On this day celebrating Martin Luther King, Jr., I post a photo of him in Detroit in 1963, giving a preliminary version of his “I Have a Dream” speech he would give two months later in Washington, DC.
As I meditate on MLK, I think about health equity. By now, most rational Americans know the score on the nation’s collective health status compared to other developed countries: suffice it to say, We’re Not #1.
But underneath that statistic is a further sad state of health affairs: that people of color in the U.S. have lower quality of health than white people do:
- Black women have higher breast cancer death rates than White women
- Asian women are less likely than White women to receive a pap smear
- Hispanic women are more likely than non-Hispanic White women to be diagnosed with cervical cancer at an advanced stage
- Rates of hospital admissions for uncontrolled diabetes are higher for Black women than for women in other racial/ethnic groups
- The rate of hospital admissions for lower extremity amputations due to uncontrolled diabetes is higher for Black women than White women
- The rate of new AIDS cases is higher for Black and Hispanic women than for non-Hispanic White women. Black and Hispanic men had even higher rates than women, as well as higher rates than non-Hispanic White men
- Black women receive treatment for depression less frequently than White women and Hispanic women received treatment less frequently than non-Hispanic White women
- Hispanic women received treatment for substance abuse less frequently than non-Hispanic White women.

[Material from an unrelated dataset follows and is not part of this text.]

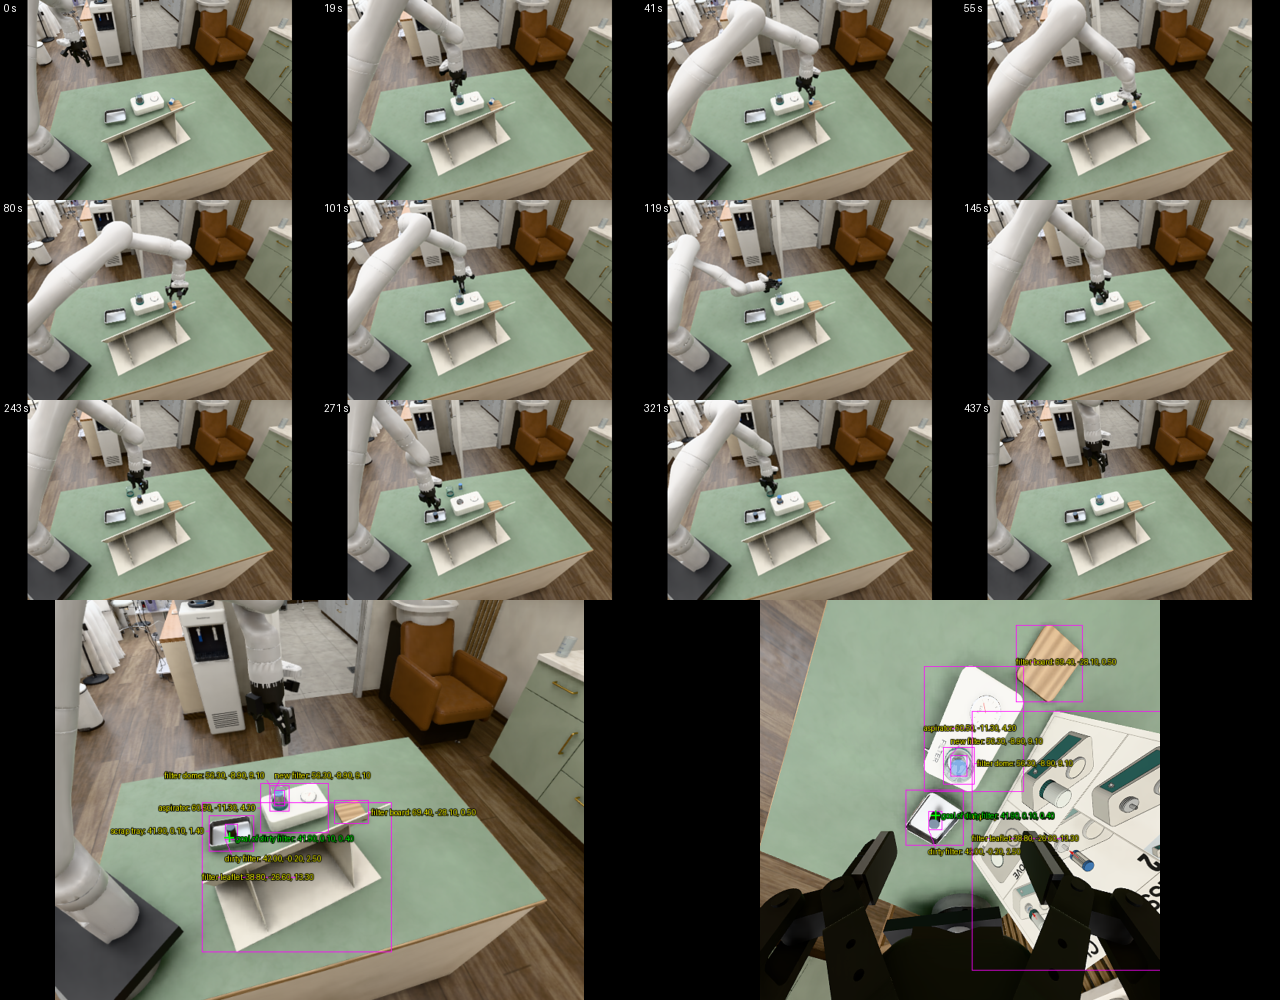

If these statistics don’t move you, then here’s a new-new finding from the National Academy of Science’s latest research, Shorter Lives, Poorer Health, that might surprise you: today, people in the U.S. under 50 have poorer health outcomes than our cohorts in other developed countries. The bar chart illustrates that for women under 50, we’d rather live in other industrialized countries where fewer women under 50 die from noncommunicable diseases, heart disease, injuries, perinatal conditions, drug-related causes, and communicable and nutritional conditions.
Yes, more younger women in the U.S. — the wealthiest nation in the world — lose more life-years due to malnutrition, infectious disease, injury, and lifestyle-borne diseases like diabetes and heart disease than in our fellow rich countries.
Read what U.S. doctors have to say about this challenge in JAMA (free access for this article). Top line for doctors lies in the concluding sentence: “Apart from the human and economic consequences affecting today’s adults and workforce, the health disadvantages faced by today’s children carry profound implications for tomorrow’s adults, the nation’s economy, and national security. Now the question is what US society is prepared to do about it.”
Health Populi’s Hot Points: I am a child of metro Detroit, growing up in the 1960s and 1970s. As a very little girl, I lived through the Detroit Riots of 1967, the day after which my father drove us through the fire-devastated neighborhoods of his friends and clients who lived and worked around 12th Street and Grand River. It was a visceral moment for me in my life, one of my earliest memories, seeing burned-out shops on pedestrian main streets. I remember still the smoky smell which imbued my young lungs. I wondered why something like this happens.
In a few years’ time, I was reading Martin Luther King’s book, Why We Can’t Wait; The Autobiography of Malcolm X, and Native Son by Richard Wright — still, one of my favorite books. In college, I delved deeply into urban economics and urban planning, soaking in Jane Jacobs book, The Death and Life of Great American Cities, among other influential books on the syllabus.
At the University of Michigan School of Public Health, I then learned to connect the dots between our environment, our socioeconomic status — especially the role of education — and health.
Addressing health disparities is as much about access to health insurance as it is to access to good and well-priced food, safe schools, education, good jobs, and sound social policies about gun ownership and use.
These interrelationships are fundamental to public health thinking. Those of us whose work touches any aspect of health and health care must attend to public health and commit to reducing health disparities in America. A healthy populace is a more productive populace across so many dimensions. As we continue the hard work to re-build the national economy, public health should and must be seen and used as a pillar for economic growth.